Die Arbeit zielt darauf ab, die zentralen Grundzüge des Marketingcontrollings darzustellen und dessen Rolle bei der Unterstützung von Entscheidungsprozessen in Unternehmen aufzuzeigen.
Welche Themenbereiche stehen im Fokus der Untersuchung?
Zentrale Themen sind die Definition und Aufgaben des Marketingcontrollings, der Einsatz strategischer und operativer Instrumente sowie die organisatorische Verankerung dieser Funktion im Unternehmen.
Was ist das primäre Ziel des Marketingcontrollings?
Das Hauptziel liegt in der Unterstützung der Unternehmensführung und des Marketings bei Entscheidungen, welche die Beziehungen zwischen Unternehmen und Umwelt betreffen, durch eine koordinierte Informationsversorgung.
Welche wissenschaftlichen Methoden werden angewendet?
Die Arbeit stützt sich auf eine Analyse der einschlägigen Fachliteratur, um verschiedene Instrumente wie Portfolio-Analysen, die ABC-Analyse, SWOT-Analysen sowie diverse Kennzahlensysteme systematisch einzuordnen.
Welche Inhalte werden im Hauptteil behandelt?
Der Hauptteil konzentriert sich auf die detaillierte Beschreibung und Evaluation verschiedener Instrumente (strategisch und operativ) sowie auf die Diskussion verschiedener Organisationsmodelle des Marketingcontrollings.
Welche Schlüsselbegriffe charakterisieren die Arbeit?
Zu den wichtigsten Begriffen zählen Marketingcontrolling, Effizienz, strategische und operative Instrumente, Kennzahlensysteme, Target Costing sowie organisatorische Eingliederung.
Wie unterscheidet sich die SWOT-Analyse von der Portfolioanalyse?

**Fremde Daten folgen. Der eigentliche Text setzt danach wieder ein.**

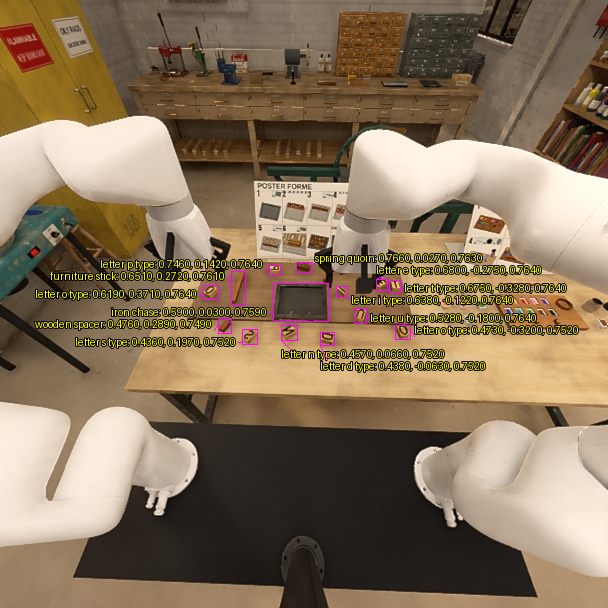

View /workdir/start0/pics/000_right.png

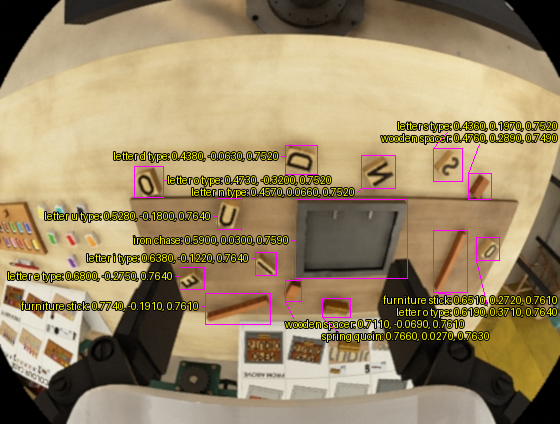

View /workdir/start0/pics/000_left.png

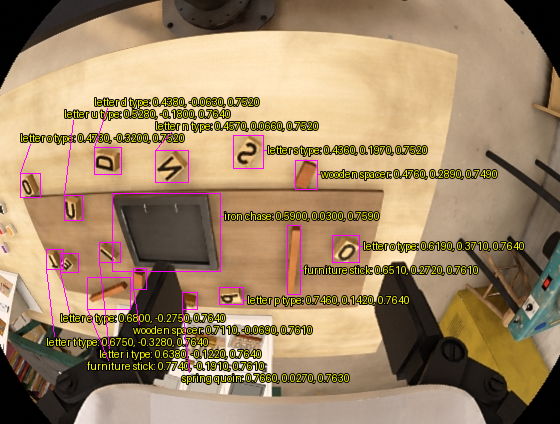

Während die Portfolioanalyse insbesondere auf die Risiko- und Erfolgssituation von Geschäftseinheiten fokussiert, kombiniert die SWOT-Analyse die Stärken-Schwächen-Analyse mit der Chancen-Risiken-Analyse, um die Wettbewerbssituation umfassend zu bewerten.
Welche organisatorischen Möglichkeiten gibt es für das Marketingcontrolling?
Die Arbeit stellt das integrierte Marketingcontrolling, das institutionalisierte Marketingcontrolling, die Stabsstellenlösung sowie das Dotted-Line-Prinzip als mögliche Organisationsformen vor.
Was versteht man in diesem Kontext unter dem "Dotted-Line-Prinzip"?
Es beschreibt eine organisatorische Struktur, bei der das Marketingcontrolling fachlich der zentralen Controllingeinheit unterstellt ist, während es gleichzeitig eine Stabsfunktion für die Marketingleitung wahrnimmt, um Unabhängigkeit und Integration zu verbinden.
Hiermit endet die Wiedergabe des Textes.